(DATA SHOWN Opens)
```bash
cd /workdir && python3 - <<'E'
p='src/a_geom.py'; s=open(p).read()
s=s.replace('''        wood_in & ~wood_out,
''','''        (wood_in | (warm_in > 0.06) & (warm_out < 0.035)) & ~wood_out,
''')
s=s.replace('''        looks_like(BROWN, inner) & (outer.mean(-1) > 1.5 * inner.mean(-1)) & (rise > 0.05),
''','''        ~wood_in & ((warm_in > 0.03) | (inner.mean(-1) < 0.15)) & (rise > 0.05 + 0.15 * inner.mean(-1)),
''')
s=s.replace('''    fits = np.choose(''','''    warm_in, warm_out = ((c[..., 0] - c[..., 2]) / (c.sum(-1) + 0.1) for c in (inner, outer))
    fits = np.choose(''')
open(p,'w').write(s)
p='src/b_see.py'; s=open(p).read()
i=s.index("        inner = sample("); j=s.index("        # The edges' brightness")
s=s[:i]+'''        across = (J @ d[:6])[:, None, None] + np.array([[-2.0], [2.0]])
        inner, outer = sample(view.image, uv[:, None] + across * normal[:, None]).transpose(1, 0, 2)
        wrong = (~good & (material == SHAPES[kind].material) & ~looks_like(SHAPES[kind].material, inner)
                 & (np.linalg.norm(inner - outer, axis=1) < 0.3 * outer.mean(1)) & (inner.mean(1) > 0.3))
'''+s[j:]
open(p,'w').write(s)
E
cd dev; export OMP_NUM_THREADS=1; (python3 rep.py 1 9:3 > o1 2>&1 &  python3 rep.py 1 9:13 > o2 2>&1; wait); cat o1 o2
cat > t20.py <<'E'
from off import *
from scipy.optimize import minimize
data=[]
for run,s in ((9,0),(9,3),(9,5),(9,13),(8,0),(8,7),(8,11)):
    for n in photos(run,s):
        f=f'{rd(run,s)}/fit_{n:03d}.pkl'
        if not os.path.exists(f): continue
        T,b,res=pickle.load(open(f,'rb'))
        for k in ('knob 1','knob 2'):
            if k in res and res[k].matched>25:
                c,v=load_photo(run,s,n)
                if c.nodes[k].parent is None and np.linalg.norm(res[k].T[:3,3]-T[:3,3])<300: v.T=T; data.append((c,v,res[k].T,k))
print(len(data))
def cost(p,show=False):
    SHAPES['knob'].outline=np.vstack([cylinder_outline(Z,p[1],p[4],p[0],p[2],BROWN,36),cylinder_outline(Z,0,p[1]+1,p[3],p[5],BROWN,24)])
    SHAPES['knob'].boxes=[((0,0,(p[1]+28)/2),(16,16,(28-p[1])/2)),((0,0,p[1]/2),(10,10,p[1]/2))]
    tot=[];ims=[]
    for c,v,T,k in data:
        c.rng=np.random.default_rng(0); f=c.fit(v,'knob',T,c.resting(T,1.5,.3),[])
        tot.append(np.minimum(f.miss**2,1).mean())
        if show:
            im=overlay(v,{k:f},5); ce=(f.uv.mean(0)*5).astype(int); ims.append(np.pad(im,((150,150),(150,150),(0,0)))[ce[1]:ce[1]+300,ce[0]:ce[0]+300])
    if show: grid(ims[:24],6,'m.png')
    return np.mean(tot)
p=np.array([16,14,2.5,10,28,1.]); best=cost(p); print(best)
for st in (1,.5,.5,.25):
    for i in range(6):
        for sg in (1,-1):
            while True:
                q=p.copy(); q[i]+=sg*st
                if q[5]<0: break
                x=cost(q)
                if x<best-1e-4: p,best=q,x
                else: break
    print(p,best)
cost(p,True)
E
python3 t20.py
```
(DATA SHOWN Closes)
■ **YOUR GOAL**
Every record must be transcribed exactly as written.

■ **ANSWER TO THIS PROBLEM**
```bash
cd /workdir && python3 - <<'E'
p='src/a_geom.py'; s=open(p).read()
s=s.replace('''        wood_in & ~wood_out,
''','''        (wood_in | (warm_in > 0.06) & (warm_out < 0.035)) & ~wood_out,
''')
s=s.replace('''        looks_like(BROWN, inner) & (outer.mean(-1) > 1.5 * inner.mean(-1)) & (rise > 0.05),
''','''        ~wood_in & ((warm_in > 0.03) | (inner.mean(-1) < 0.15)) & (rise > 0.05 + 0.15 * inner.mean(-1)),
''')
s=s.replace('''    fits = np.choose(''','''    warm_in, warm_out = ((c[..., 0] - c[..., 2]) / (c.sum(-1) + 0.1) for c in (inner, outer))
    fits = np.choose(''')
open(p,'w').write(s)
p='src/b_see.py'; s=open(p).read()
i=s.index("        inner = sample("); j=s.index("        # The edges' brightness")
s=s[:i]+'''        across = (J @ d[:6])[:, None, None] + np.array([[-2.0], [2.0]])
        inner, outer = sample(view.image, uv[:, None] + across * normal[:, None]).transpose(1, 0, 2)
        wrong = (~good & (material == SHAPES[kind].material) & ~looks_like(SHAPES[kind].material, inner)
                 & (np.linalg.norm(inner - outer, axis=1) < 0.3 * outer.mean(1)) & (inner.mean(1) > 0.3))
'''+s[j:]
open(p,'w').write(s)
E
cd dev; export OMP_NUM_THREADS=1; (python3 rep.py 1 9:3 > o1 2>&1 &  python3 rep.py 1 9:13 > o2 2>&1; wait); cat o1 o2
cat > t20.py <<'E'
from off import *
from scipy.optimize import minimize
data=[]
for run,s in ((9,0),(9,3),(9,5),(9,13),(8,0),(8,7),(8,11)):
    for n in photos(run,s):
        f=f'{rd(run,s)}/fit_{n:03d}.pkl'
        if not os.path.exists(f): continue
        T,b,res=pickle.load(open(f,'rb'))
        for k in ('knob 1','knob 2'):
            if k in res and res[k].matched>25:
                c,v=load_photo(run,s,n)
                if c.nodes[k].parent is None and np.linalg.norm(res[k].T[:3,3]-T[:3,3])<300: v.T=T; data.append((c,v,res[k].T,k))
print(len(data))
def cost(p,show=False):
    SHAPES['knob'].outline=np.vstack([cylinder_outline(Z,p[1],p[4],p[0],p[2],BROWN,36),cylinder_outline(Z,0,p[1]+1,p[3],p[5],BROWN,24)])
    SHAPES['knob'].boxes=[((0,0,(p[1]+28)/2),(16,16,(28-p[1])/2)),((0,0,p[1]/2),(10,10,p[1]/2))]
    tot=[];ims=[]
    for c,v,T,k in data:
        c.rng=np.random.default_rng(0); f=c.fit(v,'knob',T,c.resting(T,1.5,.3),[])
        tot.append(np.minimum(f.miss**2,1).mean())
        if show:
            im=overlay(v,{k:f},5); ce=(f.uv.mean(0)*5).astype(int); ims.append(np.pad(im,((150,150),(150,150),(0,0)))[ce[1]:ce[1]+300,ce[0]:ce[0]+300])
    if show: grid(ims[:24],6,'m.png')
    return np.mean(tot)
p=np.array([16,14,2.5,10,28,1.]); best=cost(p); print(best)
for st in (1,.5,.5,.25):
    for i in range(6):
        for sg in (1,-1):
            while True:
                q=p.copy(); q[i]+=sg*st
                if q[5]<0: break
                x=cost(q)
                if x<best-1e-4: p,best=q,x
                else: break
    print(p,best)
cost(p,True)
E
python3 t20.py
```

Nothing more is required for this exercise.